Full configuration example

[sandbox]
enabled = true
fail_if_unavailable = true
auto_allow_bash_if_sandboxed = true
allow_unsandboxed_commands = ["git", "gh"]
enable_weaker_nested_sandbox = false

[sandbox.filesystem]
allow_read  = ["${WORKSPACE}", "/etc", "/usr"]
deny_read   = ["${HOME}/.ssh"]
allow_write = ["${WORKSPACE}"]
deny_write  = ["${WORKSPACE}/.git/hooks"]

[sandbox.network]
http_proxy_port = 8888
allow_unix_sockets = false
allow_local_binding = false

Key settings

auto_allow_bash_if_sandboxed — When both enabled and this flag are true, the permission classifier auto-allows all Bash(*) calls without showing a prompt. The sandbox is the protection; the Ask modal becomes redundant. Defaults to false. Note: commands listed in allow_unsandboxed_commands are not auto-allowed — they run outside the sandbox and still go through normal permission rules.

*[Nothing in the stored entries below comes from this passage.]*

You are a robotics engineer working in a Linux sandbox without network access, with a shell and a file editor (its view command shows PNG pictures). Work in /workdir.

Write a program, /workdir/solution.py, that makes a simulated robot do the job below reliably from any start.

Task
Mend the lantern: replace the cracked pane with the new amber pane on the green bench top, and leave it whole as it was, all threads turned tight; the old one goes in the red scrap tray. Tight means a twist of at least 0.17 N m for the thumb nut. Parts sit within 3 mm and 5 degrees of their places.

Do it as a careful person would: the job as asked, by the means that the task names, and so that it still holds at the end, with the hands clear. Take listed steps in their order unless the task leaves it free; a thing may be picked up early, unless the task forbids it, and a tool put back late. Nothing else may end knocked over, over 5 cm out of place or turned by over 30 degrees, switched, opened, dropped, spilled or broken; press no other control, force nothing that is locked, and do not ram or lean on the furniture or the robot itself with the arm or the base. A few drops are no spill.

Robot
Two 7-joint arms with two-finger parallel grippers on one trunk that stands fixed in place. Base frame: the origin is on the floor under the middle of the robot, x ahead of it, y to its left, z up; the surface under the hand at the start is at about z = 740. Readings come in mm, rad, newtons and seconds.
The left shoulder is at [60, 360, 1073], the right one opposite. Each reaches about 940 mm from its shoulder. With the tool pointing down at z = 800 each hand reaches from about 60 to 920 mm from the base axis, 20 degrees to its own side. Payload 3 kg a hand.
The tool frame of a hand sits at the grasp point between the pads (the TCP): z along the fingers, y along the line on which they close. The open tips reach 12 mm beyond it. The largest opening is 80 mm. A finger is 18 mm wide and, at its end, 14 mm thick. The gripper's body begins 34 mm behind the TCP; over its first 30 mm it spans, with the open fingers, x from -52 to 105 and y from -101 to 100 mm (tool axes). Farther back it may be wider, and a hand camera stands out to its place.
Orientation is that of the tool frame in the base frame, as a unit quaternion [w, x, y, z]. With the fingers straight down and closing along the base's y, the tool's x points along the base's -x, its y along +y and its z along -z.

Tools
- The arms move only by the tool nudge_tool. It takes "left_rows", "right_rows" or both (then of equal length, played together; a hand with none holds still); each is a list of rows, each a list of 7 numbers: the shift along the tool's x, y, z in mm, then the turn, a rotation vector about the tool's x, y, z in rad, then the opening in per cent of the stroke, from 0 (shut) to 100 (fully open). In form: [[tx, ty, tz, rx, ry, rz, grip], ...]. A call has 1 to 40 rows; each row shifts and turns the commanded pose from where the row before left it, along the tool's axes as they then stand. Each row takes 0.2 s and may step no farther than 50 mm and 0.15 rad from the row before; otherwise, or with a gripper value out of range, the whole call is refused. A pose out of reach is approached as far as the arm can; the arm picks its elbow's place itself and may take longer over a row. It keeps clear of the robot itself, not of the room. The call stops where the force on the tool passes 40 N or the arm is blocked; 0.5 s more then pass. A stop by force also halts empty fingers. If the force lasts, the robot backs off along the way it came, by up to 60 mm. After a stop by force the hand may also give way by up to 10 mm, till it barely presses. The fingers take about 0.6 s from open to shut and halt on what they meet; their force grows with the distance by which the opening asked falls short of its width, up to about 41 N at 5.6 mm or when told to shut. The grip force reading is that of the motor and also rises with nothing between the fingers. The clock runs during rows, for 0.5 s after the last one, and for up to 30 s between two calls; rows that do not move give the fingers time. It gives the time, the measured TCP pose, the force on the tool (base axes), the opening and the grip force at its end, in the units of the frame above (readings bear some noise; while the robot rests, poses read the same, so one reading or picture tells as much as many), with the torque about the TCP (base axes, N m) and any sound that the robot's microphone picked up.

allow_unsandboxed_commands — A glob list matched against the first token of each command (or the full command string when the pattern contains a space). Matching commands bypass the sandbox entirely. Use this for tools that genuinely need unrestricted access — for example, git or gh.

enable_weaker_nested_sandbox — For dev containers or VMs that are already inside a user namespace: drops the --unshare-user flag on Linux (which would otherwise fail). This is a no-op on macOS.

bwrap_path / sandbox_exec_path — Override the path to the sandbox binary if it is not at the default location ($PATH for bwrap; /usr/bin/sandbox-exec for macOS).

How it works

SandboxedShim::wrap_command intercepts the tokio::process::Command built by BashTool before it is spawned. If the sandbox is active and the command is not on the bypass list, it rewrites the command so that:

  • On macOS: sandbox-exec -f <profile.sb> <original command>
  • On Linux: bwrap [bind/ro-bind/tmpfs flags] <original command>

The rest of the Bash tool — stdout/stderr capture, PID-group cleanup, timeouts, cancellation — is unchanged. The sandbox is a shim layer, not a fork.

Detection runs at startup. bwrap version >= 0.5 is required on Linux (the --die-with-parent flag arrived in 0.5).